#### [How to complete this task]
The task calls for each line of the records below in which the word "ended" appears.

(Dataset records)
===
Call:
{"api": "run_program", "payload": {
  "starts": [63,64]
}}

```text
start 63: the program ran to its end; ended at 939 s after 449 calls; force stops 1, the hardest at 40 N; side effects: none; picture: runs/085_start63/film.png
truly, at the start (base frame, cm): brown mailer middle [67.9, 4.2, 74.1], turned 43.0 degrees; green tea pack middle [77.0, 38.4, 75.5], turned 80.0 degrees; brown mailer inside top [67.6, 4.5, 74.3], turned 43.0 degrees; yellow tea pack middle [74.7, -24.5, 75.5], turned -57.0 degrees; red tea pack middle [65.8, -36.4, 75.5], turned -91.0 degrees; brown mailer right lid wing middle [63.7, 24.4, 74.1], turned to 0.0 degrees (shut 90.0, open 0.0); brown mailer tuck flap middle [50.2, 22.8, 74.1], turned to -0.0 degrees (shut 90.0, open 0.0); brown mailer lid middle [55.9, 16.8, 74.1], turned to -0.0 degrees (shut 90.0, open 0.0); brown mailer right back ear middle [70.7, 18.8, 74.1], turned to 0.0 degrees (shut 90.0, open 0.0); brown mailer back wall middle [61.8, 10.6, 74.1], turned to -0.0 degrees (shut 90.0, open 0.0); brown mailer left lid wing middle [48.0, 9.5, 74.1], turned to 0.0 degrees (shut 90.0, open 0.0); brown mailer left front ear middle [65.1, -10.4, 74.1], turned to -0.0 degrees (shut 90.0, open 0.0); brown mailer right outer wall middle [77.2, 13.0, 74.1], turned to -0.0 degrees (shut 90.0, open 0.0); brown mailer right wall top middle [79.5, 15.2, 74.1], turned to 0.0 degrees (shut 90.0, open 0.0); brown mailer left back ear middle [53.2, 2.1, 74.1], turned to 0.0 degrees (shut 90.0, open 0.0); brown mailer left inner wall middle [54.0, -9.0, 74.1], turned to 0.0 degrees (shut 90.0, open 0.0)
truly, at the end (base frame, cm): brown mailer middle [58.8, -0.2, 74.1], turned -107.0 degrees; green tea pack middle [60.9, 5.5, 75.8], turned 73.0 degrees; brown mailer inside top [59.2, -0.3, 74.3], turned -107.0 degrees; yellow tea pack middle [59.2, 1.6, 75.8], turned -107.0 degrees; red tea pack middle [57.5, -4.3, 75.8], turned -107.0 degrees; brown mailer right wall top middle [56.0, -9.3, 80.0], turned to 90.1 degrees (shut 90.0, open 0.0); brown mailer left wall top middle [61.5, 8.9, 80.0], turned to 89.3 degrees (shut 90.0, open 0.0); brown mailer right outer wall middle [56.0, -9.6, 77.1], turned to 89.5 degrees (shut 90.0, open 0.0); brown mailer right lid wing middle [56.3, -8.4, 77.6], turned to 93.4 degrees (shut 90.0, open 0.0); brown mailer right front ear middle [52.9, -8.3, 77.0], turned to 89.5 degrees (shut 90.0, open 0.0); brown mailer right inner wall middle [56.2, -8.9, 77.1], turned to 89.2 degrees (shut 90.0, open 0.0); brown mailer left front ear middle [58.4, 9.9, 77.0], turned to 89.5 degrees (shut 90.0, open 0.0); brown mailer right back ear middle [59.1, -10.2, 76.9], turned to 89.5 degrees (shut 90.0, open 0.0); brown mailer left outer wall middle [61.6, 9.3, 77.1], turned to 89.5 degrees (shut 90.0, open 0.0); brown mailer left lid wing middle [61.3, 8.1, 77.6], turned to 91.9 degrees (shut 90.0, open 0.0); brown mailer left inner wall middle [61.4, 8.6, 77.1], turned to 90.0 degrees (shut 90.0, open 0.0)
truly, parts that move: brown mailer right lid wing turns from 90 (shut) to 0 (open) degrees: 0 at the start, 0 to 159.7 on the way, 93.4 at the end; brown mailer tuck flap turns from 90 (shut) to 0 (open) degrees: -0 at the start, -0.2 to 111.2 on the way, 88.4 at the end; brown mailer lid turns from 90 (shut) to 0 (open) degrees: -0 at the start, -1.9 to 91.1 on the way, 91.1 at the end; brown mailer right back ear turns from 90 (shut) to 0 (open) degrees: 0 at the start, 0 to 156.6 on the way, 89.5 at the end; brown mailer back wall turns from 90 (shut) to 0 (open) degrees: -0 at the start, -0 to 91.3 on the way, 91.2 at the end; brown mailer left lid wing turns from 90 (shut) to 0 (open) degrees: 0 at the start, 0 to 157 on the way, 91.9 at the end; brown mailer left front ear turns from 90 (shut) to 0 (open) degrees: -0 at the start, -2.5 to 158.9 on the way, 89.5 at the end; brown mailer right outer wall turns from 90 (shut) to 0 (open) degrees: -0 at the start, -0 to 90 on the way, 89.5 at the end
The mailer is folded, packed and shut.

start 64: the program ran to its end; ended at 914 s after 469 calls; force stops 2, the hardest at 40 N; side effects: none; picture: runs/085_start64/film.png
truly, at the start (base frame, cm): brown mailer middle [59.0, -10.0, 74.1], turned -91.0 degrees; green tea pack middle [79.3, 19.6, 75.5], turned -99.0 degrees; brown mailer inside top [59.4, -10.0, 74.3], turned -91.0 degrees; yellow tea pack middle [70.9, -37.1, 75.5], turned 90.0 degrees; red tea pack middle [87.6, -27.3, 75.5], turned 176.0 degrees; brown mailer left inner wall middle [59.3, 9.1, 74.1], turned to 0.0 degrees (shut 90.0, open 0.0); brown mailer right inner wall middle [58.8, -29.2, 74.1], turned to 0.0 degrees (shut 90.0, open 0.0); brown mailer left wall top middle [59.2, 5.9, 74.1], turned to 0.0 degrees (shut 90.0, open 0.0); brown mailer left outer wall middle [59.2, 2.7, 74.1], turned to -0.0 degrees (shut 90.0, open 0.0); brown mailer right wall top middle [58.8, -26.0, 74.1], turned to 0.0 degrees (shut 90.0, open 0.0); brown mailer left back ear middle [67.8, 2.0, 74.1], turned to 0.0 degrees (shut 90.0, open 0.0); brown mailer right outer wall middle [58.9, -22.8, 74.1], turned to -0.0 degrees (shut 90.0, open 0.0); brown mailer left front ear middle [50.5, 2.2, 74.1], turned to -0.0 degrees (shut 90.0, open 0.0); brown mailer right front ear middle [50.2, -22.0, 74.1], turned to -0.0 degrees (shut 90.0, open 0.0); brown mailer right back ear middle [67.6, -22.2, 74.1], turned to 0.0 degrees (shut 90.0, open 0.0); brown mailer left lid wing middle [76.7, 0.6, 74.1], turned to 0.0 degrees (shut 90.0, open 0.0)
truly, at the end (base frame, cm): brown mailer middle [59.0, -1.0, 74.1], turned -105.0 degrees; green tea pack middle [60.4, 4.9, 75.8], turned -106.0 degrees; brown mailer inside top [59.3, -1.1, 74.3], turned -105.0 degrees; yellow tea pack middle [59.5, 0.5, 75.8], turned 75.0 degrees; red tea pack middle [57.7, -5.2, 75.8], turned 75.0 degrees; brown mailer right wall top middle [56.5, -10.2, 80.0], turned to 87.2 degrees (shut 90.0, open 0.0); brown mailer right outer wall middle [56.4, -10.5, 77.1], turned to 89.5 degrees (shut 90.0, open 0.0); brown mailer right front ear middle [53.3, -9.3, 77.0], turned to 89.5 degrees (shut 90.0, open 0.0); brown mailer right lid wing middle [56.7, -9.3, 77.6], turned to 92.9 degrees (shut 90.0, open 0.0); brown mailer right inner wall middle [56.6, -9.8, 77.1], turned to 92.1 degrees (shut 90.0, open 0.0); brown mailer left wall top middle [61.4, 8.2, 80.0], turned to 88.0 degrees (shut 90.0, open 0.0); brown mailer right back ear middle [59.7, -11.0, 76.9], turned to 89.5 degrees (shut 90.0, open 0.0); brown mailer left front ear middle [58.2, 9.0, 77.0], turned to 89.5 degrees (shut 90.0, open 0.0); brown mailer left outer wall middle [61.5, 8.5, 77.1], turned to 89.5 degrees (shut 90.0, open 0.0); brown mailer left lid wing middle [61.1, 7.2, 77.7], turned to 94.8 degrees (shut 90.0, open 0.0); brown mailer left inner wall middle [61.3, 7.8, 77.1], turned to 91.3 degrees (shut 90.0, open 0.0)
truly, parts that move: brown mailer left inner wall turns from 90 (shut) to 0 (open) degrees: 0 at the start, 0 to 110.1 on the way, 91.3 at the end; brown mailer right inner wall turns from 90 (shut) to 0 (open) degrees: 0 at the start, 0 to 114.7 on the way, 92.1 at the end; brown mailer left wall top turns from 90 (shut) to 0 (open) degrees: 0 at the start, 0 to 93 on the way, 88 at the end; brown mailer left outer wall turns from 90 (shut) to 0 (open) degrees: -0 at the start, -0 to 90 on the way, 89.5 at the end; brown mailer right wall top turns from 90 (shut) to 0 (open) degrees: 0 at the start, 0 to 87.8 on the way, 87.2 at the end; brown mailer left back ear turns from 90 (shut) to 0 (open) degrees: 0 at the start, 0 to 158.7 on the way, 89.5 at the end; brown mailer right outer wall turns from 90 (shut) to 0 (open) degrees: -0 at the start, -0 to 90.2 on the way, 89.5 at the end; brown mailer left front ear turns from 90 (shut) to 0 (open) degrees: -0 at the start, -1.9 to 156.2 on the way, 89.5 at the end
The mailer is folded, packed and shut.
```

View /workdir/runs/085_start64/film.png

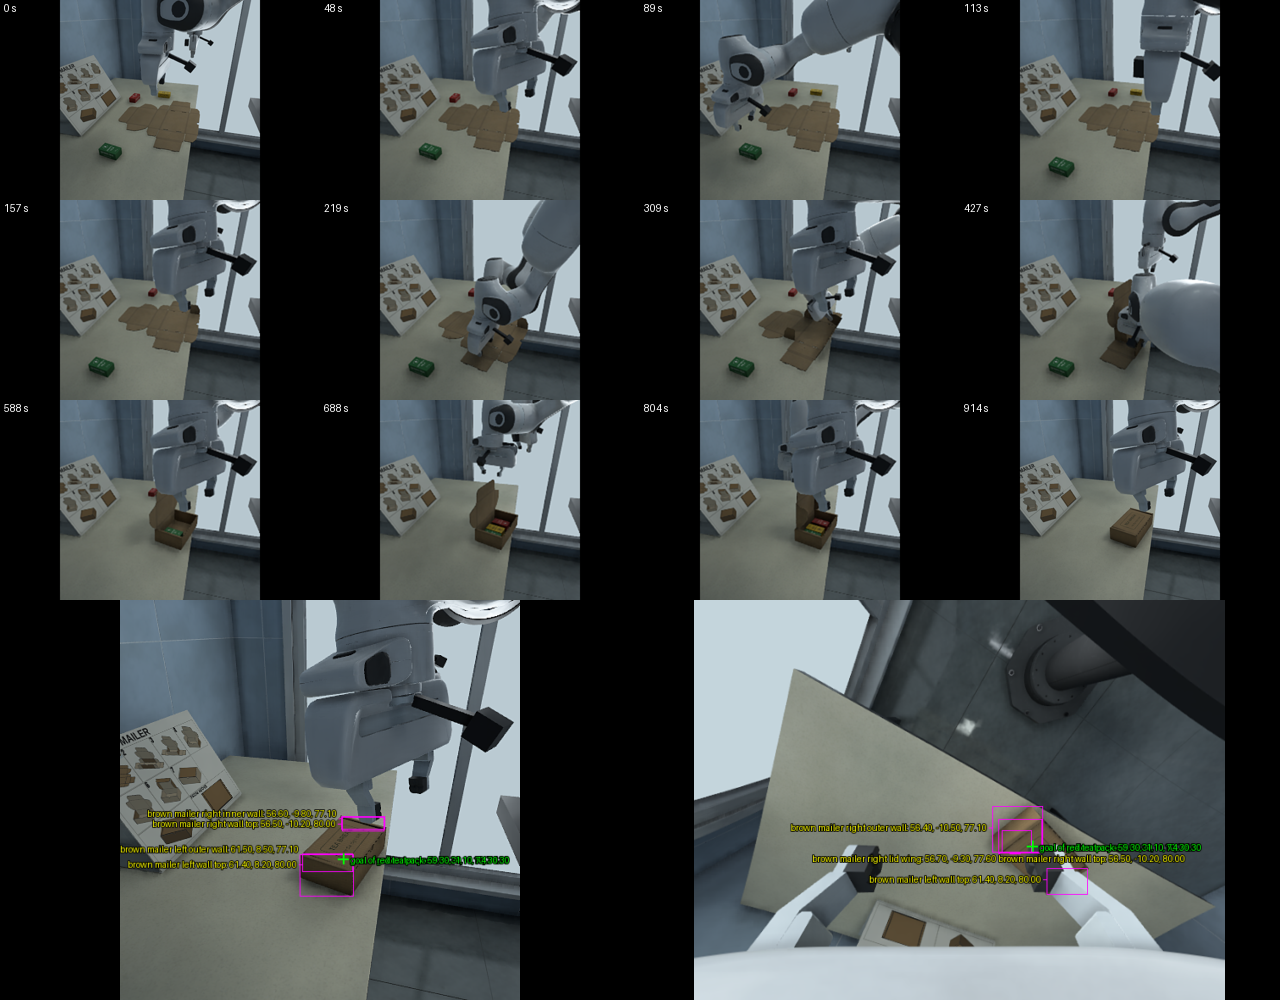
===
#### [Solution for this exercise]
start 63: the program ran to its end; ended at 939 s after 449 calls; force stops 1, the hardest at 40 N; side effects: none; picture: runs/085_start63/film.png
start 64: the program ran to its end; ended at 914 s after 469 calls; force stops 2, the hardest at 40 N; side effects: none; picture: runs/085_start64/film.png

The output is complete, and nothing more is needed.